Sumitomo Pharma America has received the fast track designation from the US Food and Drug Administration (FDA) for DSP-5336 to treat certain patients with acute myeloid leukaemia (AML).

The FDA granted the designation to treat patients with relapsed or refractory AML characterised by a KMT2A rearrangement. This condition is also known as mixed lineage leukaemia rearrangement (MLLr) or nucleophosmin mutation (NPM1m).

DSP-5336 is an experimental small molecule inhibitor targeting the interaction between the menin and mixed-lineage leukemia (MLL) proteins.

In June 2022, the FDA awarded the orphan drug designation to DSP-5336 for the treatment of AML.

The asset is currently being assessed in the Phase 1/2 trial. The updated data from the dose-escalation and dose-optimisation phase of the study was presented at the 2024 European Hematology Association (EHA) Hybrid Congress.

As per the last gathered data, objective response was observed in 57% of patients, which included responses in patients with both Nucleophosmin 1 (NPM1) mutation and KMT2A (MLL) rearrangement.

Additionally, 24% of these patients achieved either complete remission (CR) or CR with partial haematologic recovery (CRh).

As of now, DSP-5336 continues to be well-tolerated, with no observed dose-limiting toxicity (DLT) and no significant cardiac signals.

There have been no treatment-related discontinuations or deaths reported.

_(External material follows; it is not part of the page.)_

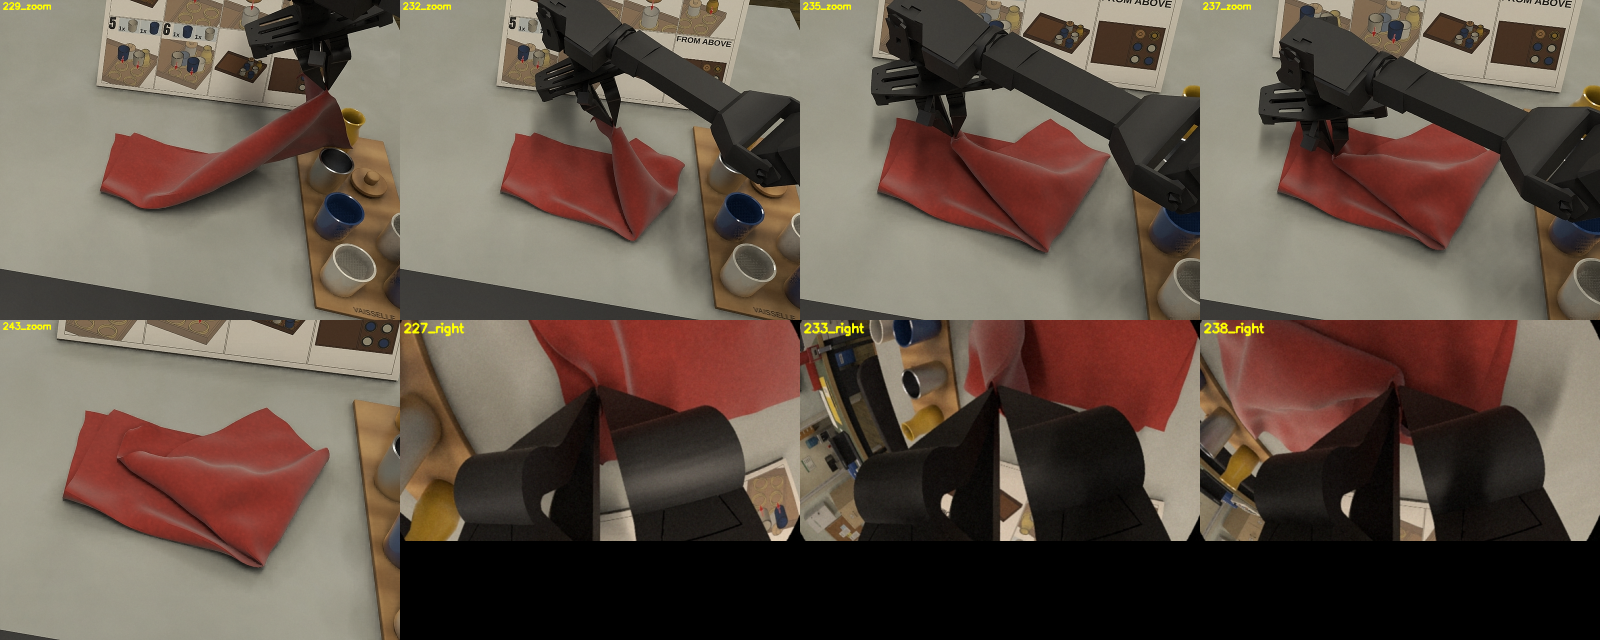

In preclinical studies, DSP-5336 had demonstrated selective inhibition of growth in human acute leukaemia cell lines.

The experimental agent has been shown to decrease the expression of leukaemia-associated genes such as HOXA9 and MEIS1.

These findings highlight DSP-5336’s potential to target specific molecular pathways involved in leukaemia pathogenesis and differentiation.

Sumitomo Pharma America president and CEO Tsutomu Nakagawa said: “For patients and families facing a diagnosis of relapsed or refractory acute myeloid leukaemia, significant unmet medical needs remain – and we share in their urgency to identify and advance new treatment pathways.

“We are encouraged by FDA’s decision and look forward to working closely with the agency as we continue our clinical development of DSP-5336.”

Sumitomo Pharma America is a US subsidiary of Japan-based Sumitomo Pharma.

In May 2024, the FDA accepted Sumitomo Pharma America’s supplemental new drug application (sNDA) for vibegron (Gemtesa).

Vibegron is a beta-3 adrenergic receptor (β3) agonist for the treatment of men with overactive bladder (OAB) symptoms.